Realizzato tra il 1798 ed il 1801 su incarico dell’operatore di Borsa Giovanni Tommasini, il teatro – denominato “Nuovo”, dal 1821 “Grande”, dal 1861 “Comunale” e infine “Verdi” dal 1901, anno della morte del compositore – contribuì a configurare la nuova sistemazione urbanistica cittadina in una zona cerniera tra piazza della Borsa e la futura piazza Unità.
Il progetto originario dell’architetto veneziano Giannantonio Selva (autore del Teatro La Fenice) sollevò le critiche del direttore delle Civiche Fabbriche di Trieste, Carlo Steinlein, che chiese all’architetto Matteo Pertsch (impegnato nella costruzione di Palazzo Carciotti) di introdurre le opportune varianti soprattutto alla facciata principale.

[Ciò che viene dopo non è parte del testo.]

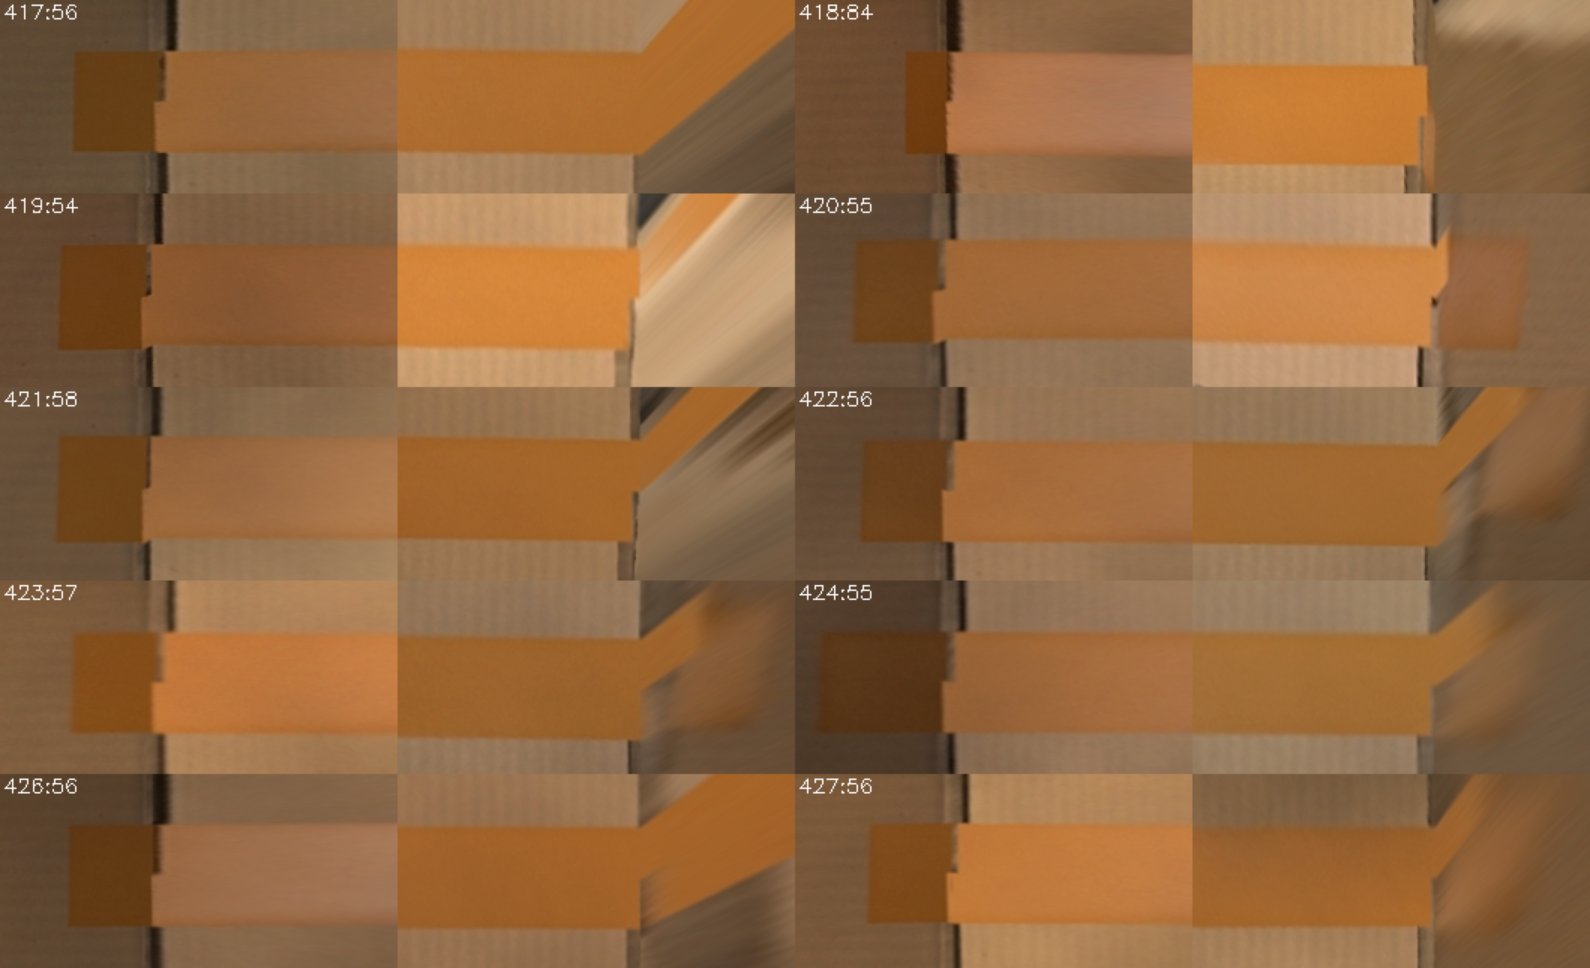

La non agevole composizione delle diverse visioni progettuali dello Steinlein e dei due architetti produsse rilevanti ritardi nella conduzione dei lavori rendendo difficile distinguere i rispettivi contributi, ma appare evidente l’ispirazione del Pertsch al modello neoclassico del proprio maestro, Giuseppe Piermarini, progettista del Teatro alla Scala di Milano.
Le sculture poste sulla facciata principale (Apollo, tra le muse della Tragedia e della Lirica) come pure quelle delle nicchie del basamento (Plutone e Marte) sono attribuite ad Antonio Bosa, allievo di Canova. Sulla stessa facciata sono altresì incastonate cinque palle di cannone, a testimonianza del bombardamento subito dalla città nel 1813 ad opera della flotta francese.
All’interno si trovano la sala principale con una capienza di 1.300 posti ed un “ridotto”, in origine “sala da ballo”, che si sviluppa su due livelli con una maestosa peristasi di colonne ioniche sulle quali poggia la sovrastante loggia.
I restauri più importanti sono stati effettuati nel 1882-1884 (a cura di Eugenio Geiringer che modificò la facciata verso il mare ed il “ridotto”) e nel 1992-1997, comportanti il ripristino dell’assetto originario della sala teatrale e la copertura sul lato mare.